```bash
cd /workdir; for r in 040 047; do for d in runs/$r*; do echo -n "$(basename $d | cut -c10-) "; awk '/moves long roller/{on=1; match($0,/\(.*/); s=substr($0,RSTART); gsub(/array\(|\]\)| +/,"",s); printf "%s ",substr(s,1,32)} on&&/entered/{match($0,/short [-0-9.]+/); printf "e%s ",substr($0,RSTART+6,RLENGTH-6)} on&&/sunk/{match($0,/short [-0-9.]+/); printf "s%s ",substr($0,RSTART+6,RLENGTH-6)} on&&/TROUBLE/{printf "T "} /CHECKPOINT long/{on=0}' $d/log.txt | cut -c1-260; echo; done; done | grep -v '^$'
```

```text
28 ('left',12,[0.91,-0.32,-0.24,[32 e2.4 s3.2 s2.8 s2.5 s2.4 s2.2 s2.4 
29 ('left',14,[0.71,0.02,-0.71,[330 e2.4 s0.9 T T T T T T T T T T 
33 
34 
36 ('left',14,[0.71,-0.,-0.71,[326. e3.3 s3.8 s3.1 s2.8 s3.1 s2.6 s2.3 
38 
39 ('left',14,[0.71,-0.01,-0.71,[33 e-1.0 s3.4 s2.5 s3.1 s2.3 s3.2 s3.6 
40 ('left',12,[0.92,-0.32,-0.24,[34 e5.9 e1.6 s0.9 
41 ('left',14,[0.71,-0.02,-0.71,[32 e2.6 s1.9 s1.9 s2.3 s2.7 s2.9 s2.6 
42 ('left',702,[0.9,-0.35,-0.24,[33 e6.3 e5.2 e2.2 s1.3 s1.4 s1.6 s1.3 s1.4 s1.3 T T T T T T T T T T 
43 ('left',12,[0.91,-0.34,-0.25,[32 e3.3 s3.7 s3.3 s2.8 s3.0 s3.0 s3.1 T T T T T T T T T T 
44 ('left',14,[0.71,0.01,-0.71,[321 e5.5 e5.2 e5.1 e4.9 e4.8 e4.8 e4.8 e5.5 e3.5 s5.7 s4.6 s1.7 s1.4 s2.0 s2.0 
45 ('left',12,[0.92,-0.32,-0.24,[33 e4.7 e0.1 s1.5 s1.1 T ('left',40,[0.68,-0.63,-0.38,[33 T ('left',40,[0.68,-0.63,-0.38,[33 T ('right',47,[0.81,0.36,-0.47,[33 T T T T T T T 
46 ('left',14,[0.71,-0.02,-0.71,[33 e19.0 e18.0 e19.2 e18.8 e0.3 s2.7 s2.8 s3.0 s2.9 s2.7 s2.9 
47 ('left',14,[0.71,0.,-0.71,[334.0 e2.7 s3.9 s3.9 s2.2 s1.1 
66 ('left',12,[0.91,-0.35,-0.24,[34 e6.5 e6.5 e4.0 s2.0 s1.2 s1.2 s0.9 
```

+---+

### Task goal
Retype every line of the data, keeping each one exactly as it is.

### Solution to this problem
```bash
cd /workdir; for r in 040 047; do for d in runs/$r*; do echo -n "$(basename $d | cut -c10-) "; awk '/moves long roller/{on=1; match($0,/\(.*/); s=substr($0,RSTART); gsub(/array\(|\]\)| +/,"",s); printf "%s ",substr(s,1,32)} on&&/entered/{match($0,/short [-0-9.]+/); printf "e%s ",substr($0,RSTART+6,RLENGTH-6)} on&&/sunk/{match($0,/short [-0-9.]+/); printf "s%s ",substr($0,RSTART+6,RLENGTH-6)} on&&/TROUBLE/{printf "T "} /CHECKPOINT long/{on=0}' $d/log.txt | cut -c1-260; echo; done; done | grep -v '^$'
```

```text
28 ('left',12,[0.91,-0.32,-0.24,[32 e2.4 s3.2 s2.8 s2.5 s2.4 s2.2 s2.4 
29 ('left',14,[0.71,0.02,-0.71,[330 e2.4 s0.9 T T T T T T T T T T 
33 
34 
36 ('left',14,[0.71,-0.,-0.71,[326. e3.3 s3.8 s3.1 s2.8 s3.1 s2.6 s2.3 
38 
39 ('left',14,[0.71,-0.01,-0.71,[33 e-1.0 s3.4 s2.5 s3.1 s2.3 s3.2 s3.6 
40 ('left',12,[0.92,-0.32,-0.24,[34 e5.9 e1.6 s0.9 
41 ('left',14,[0.71,-0.02,-0.71,[32 e2.6 s1.9 s1.9 s2.3 s2.7 s2.9 s2.6 
42 ('left',702,[0.9,-0.35,-0.24,[33 e6.3 e5.2 e2.2 s1.3 s1.4 s1.6 s1.3 s1.4 s1.3 T T T T T T T T T T 
43 ('left',12,[0.91,-0.34,-0.25,[32 e3.3 s3.7 s3.3 s2.8 s3.0 s3.0 s3.1 T T T T T T T T T T 
44 ('left',14,[0.71,0.01,-0.71,[321 e5.5 e5.2 e5.1 e4.9 e4.8 e4.8 e4.8 e5.5 e3.5 s5.7 s4.6 s1.7 s1.4 s2.0 s2.0 
45 ('left',12,[0.92,-0.32,-0.24,[33 e4.7 e0.1 s1.5 s1.1 T ('left',40,[0.68,-0.63,-0.38,[33 T ('left',40,[0.68,-0.63,-0.38,[33 T ('right',47,[0.81,0.36,-0.47,[33 T T T T T T T 
46 ('left',14,[0.71,-0.02,-0.71,[33 e19.0 e18.0 e19.2 e18.8 e0.3 s2.7 s2.8 s3.0 s2.9 s2.7 s2.9 
47 ('left',14,[0.71,0.,-0.71,[334.0 e2.7 s3.9 s3.9 s2.2 s1.1 
66 ('left',12,[0.91,-0.35,-0.24,[34 e6.5 e6.5 e4.0 s2.0 s1.2 s1.2 s0.9 
```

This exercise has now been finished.